Em termos de estimativas, por cada 100 homicídios voluntários registados pelos OPC, em 74 haverá uma condenação e em 66 a condenação será a pena de prisão efetiva; ao nível do abuso sexual de crianças, em cada 100 casos registados pelos OPC, em 27 haverá condenação e em 8 uma pena de prisão efetiva; no âmbito do roubo, por cada 100 casos registados pelos OPC, em 9 haverá uma condenação e em 3 uma pena de prisão efetiva; e, finalmente, na violência doméstica, por cada 1000 (mil) registos dos OPC, em 64 casos haverá condenação e em 4 casos a aplicação da pena de prisão efetiva (ou, em cada 100 registos haverá 6 condenações e menos do que uma condenação a pena prisão efetiva).
Para além da revisão do conceito “estatisticamente oficial” ao nível da criminalidade violenta (o qual poderia passar também a ter validação do Conselho Superior de Estatística), da introdução de metodologias de avaliação da severidade criminal, da pertinência de se introduzir uma análise mais detalhada ao nível dos crimes de homicídio registados (ex.: através da utilização de um instrumento de recolha de dados específico ao nível dos OPC e da realização de um relatório anual autónomo para esta realidade), seria desejável que o Estado prestasse mais atenção a este domínio e dispusesse de uma entidade/observatório/estrutura, entre as atuais ou através de uma nova, que se encarregasse deste tipo de análises de forma estruturada e mais regular.
Tal como referido por Cusson (2007), só através do conhecimento é possível evitar a criminalidade, evidenciando-se assim a sua importância na definição de políticas públicas de segurança que visem prevenir a criminalidade e regular a ordem social.
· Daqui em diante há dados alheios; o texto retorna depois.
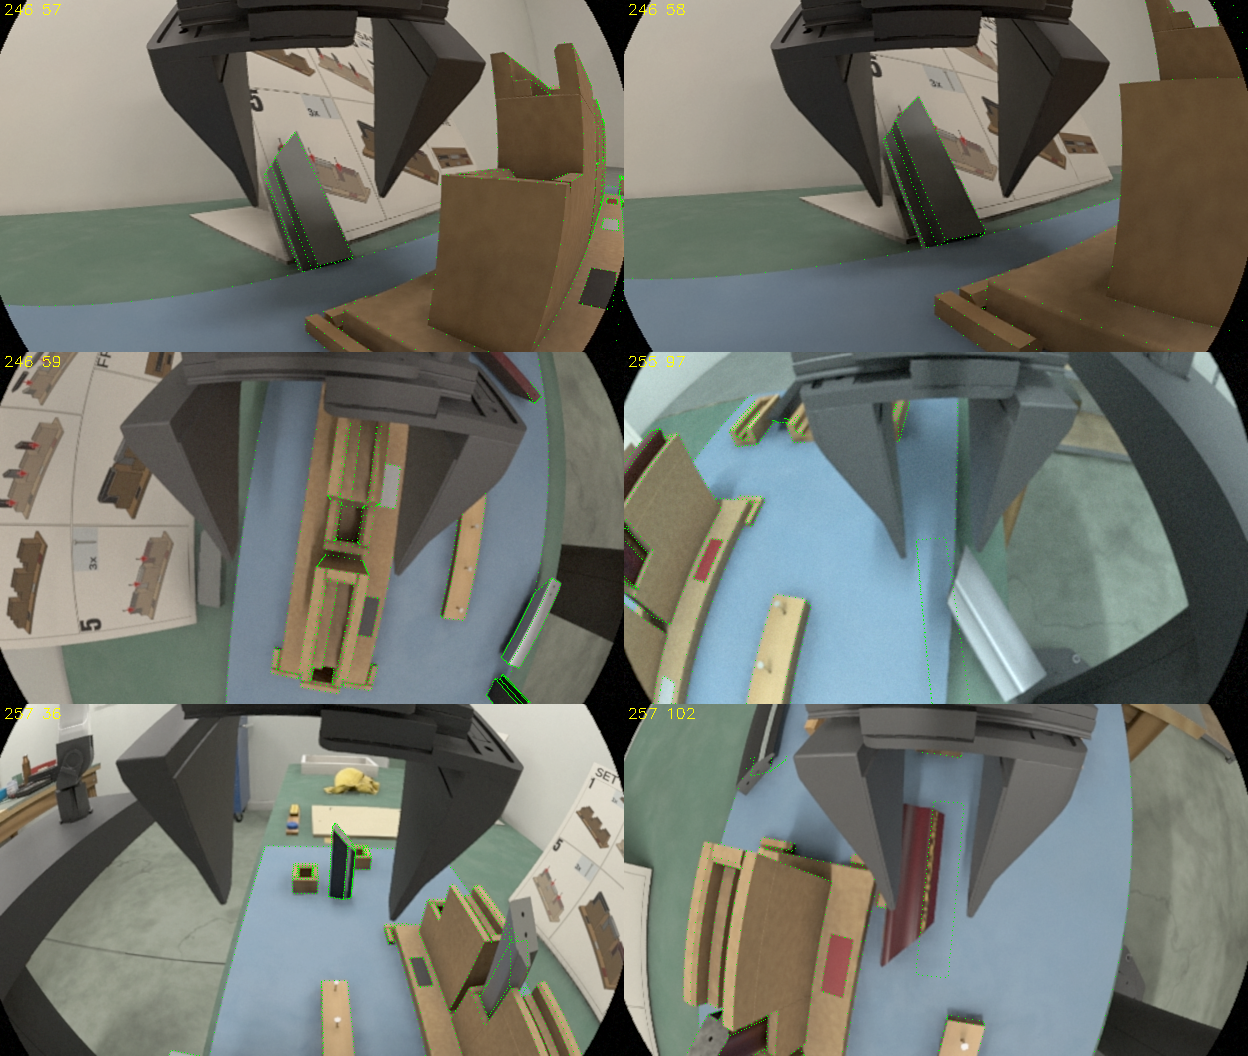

Conforme salientado por Lourenço (2012), políticas públicas de segurança interna adequadas passam pelo reconhecimento da legitimidade da ação policial, a promoção da confiança nas polícias, pelo aumento da eficiência das ações policiais, pela diminuição do sentimento de insegurança e do medo do crime e ainda pelo aumento da eficiência da Justiça, contribuindo para aumentar a confiança neste Sistema e diminuindo a perceção de impunidade.